Horowitz: E-MASK-ulation: How we have been lied to so dramatically about masks​

What did the scientific literature say before the issue became political?

DANIEL HOROWITZ

If you are looking for the scientific rationale behind universal mask-wearing, you certainly won’t find it now that the issue has become as political as guns, abortion, and taxes. We are now at a point where Canada’s chief public health officer is calling on people to wear masks when engaging in sexual activities and 19-month-old babies are being forced to wear them on airplanes. There is no rational thought in a political cult. But what did the governmental and scientific literature say on the issue before it became political?

On April 3, already several weeks into the unprecedented lockdown over coronavirus, but before the big media push for universal masking, the Occupational Safety and Health Administration issued guidance for respiratory protection for workers exposed to people with the virus. It stated clearly what governments had said all along about other forms of airborne contamination, such as smoke inhalation — “Surgical masks and eye protection (e.g., face shields, goggles) were provided as an interim measure to protect against splashes and large droplets (note: surgical masks are not respirators and do not provide protection against aerosol-generating procedures).”
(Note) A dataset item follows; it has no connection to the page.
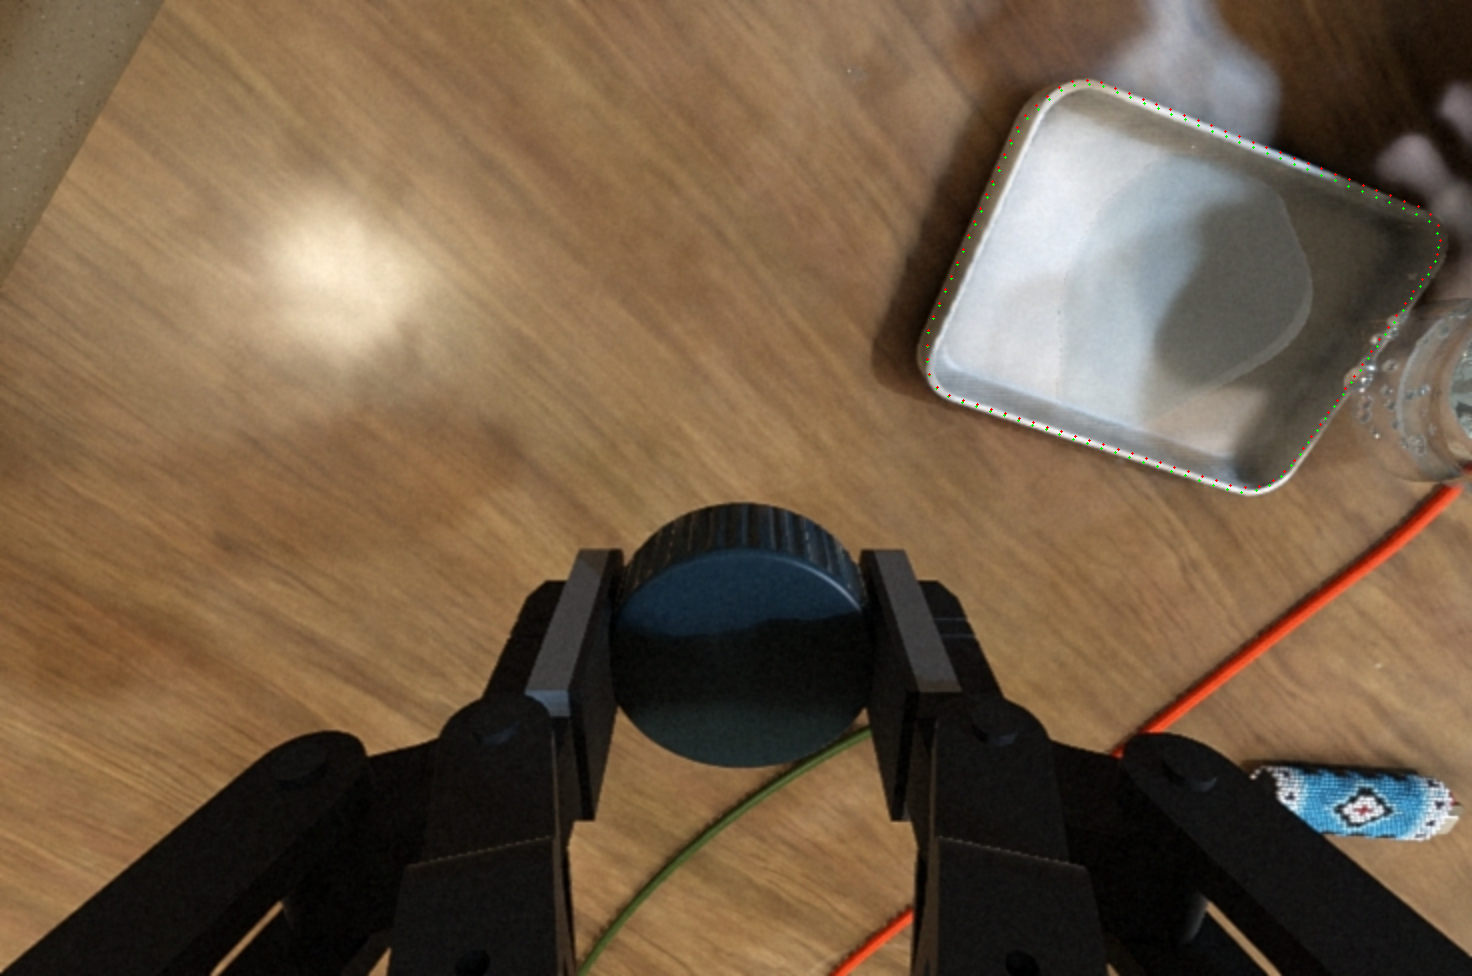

In other words, they knew that because the virions of coronavirus are roughly 100 nanometers, 1/1000 the width of a hair and 1/30 the size of surgical mask filtrations (about 3.0 microns or 3,000 nanometers), surgical masks (not to mention cloth ones) do not help. This would explain why experience has shown that all of the places with universal mask orders in place for months, such as Japan, Hong Kong, Israel, [
France, Peru, Philippines, Hawaii, California, and Miami failed to stave off the spread of the infection. Surgical masks could possibly stop large droplets from those coughing with very evident symptoms, but would not stop the flow of aerosolized airborne particles, certainly not from asymptomatic individuals.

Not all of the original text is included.